Multiple athletics retailers have been pulled up for their treatment of women or people of colour in the workplace. Nike, a brand which identified women as one of “four epic growth opportunities” faced criticism for its treatment of female atheltes during pregnancy, in addition to a class action lawsuit alleging sex discremination. At Adidas, Black employees formed a coalition to pressure top management for change against systemic racism. Both the retailers released their list of company actions, acknowledging to put a stop to racism.

Sport is meant to be one of the most important socio-cultural learning experiences. Girls and women who play sports have higher levels of confidence and self-esteem, lower levels of depression, and more positive body image. Playing a sport is where you traditionally learn about teamwork, goal setting, pursuit of excellence in performance and other achievement-oriented behaviours – critical skills necessary for success in the workplace. However the written and unwritten rules in the sports industry such as ban on headgear, are arguably discriminating against female athletes, and that’s why voices like Asma are needed when women’s sports are de-emphasized.

“You do feel you are representing more than just yourself when you wear the hijab, especially when you are going into communities where they have never seen women wearing hijab. You want to show your best self because you want them to feel like these girls are doing something amazing, and everything we hear in the media is not true about their community,” says Asma.

The challenge is not just from the sport providers, the industry and its management, but also to change the attitude of women and girls towards sports and activities in order to increase participation. The barriers to participation faced by Muslim women are not different from those faced by women from other ethnicity and different cultural backgrounds. Safety and security are important to prevent racially or gender motivated incidents.
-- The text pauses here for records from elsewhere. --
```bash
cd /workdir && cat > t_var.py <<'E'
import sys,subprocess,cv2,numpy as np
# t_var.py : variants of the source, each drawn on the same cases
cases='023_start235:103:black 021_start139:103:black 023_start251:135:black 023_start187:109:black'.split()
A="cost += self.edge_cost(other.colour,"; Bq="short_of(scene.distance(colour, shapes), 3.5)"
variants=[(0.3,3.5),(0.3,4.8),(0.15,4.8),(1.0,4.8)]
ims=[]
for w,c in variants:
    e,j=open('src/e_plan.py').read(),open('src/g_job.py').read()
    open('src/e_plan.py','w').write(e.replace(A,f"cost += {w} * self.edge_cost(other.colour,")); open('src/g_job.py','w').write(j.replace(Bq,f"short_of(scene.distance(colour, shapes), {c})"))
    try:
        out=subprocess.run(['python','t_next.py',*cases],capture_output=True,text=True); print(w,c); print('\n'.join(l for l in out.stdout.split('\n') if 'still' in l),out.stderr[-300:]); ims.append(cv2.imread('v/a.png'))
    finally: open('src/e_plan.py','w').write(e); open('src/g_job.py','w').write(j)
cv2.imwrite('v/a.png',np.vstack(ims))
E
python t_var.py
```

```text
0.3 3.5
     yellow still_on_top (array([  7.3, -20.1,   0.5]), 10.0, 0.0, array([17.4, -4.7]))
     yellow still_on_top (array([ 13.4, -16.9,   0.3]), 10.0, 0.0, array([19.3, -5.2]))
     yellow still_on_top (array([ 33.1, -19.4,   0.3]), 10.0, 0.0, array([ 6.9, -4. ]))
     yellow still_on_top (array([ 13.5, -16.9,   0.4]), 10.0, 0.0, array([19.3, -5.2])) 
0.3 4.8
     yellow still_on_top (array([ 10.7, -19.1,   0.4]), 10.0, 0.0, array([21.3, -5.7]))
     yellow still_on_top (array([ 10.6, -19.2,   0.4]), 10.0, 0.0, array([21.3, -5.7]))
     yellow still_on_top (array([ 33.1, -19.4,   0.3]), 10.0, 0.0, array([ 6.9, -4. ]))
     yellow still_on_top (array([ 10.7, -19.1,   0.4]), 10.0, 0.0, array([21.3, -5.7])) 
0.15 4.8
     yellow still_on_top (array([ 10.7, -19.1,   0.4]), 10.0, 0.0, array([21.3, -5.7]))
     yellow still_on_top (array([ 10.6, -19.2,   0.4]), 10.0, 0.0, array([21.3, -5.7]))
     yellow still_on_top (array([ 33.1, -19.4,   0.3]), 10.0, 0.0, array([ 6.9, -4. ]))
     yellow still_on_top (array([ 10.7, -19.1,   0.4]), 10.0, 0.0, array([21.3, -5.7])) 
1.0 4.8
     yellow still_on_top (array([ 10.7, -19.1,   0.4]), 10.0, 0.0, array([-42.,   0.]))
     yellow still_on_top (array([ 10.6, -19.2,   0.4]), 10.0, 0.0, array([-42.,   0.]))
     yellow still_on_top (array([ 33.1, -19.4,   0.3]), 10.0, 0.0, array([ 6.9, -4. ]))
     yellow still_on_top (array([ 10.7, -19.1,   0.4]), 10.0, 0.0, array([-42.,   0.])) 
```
Cultural sensitivity is definitely an enabling tact, but it is also important to promote positive images, have more diverse role models, stories of success and empowerment, along with simply letting a woman to just be an athlete, without stereotypes, without othering and patronization towards what she can or can’t do. As Asma says, “representation is important because it allows young girls to see women they can relate to in fields they aspire to be in. It gives them hope that they can also achieve those things.”

These would be key to developing long term attitudinal change and increasing participation levels of girls and women in sports – which no longer is or should be defined just by the ‘male gaze’.

The author is a journalist and filmmaker based out of New Delhi. She hosts a weekly online show called The Sania Farooqui Show where Muslim women from around the world are invited to share their views.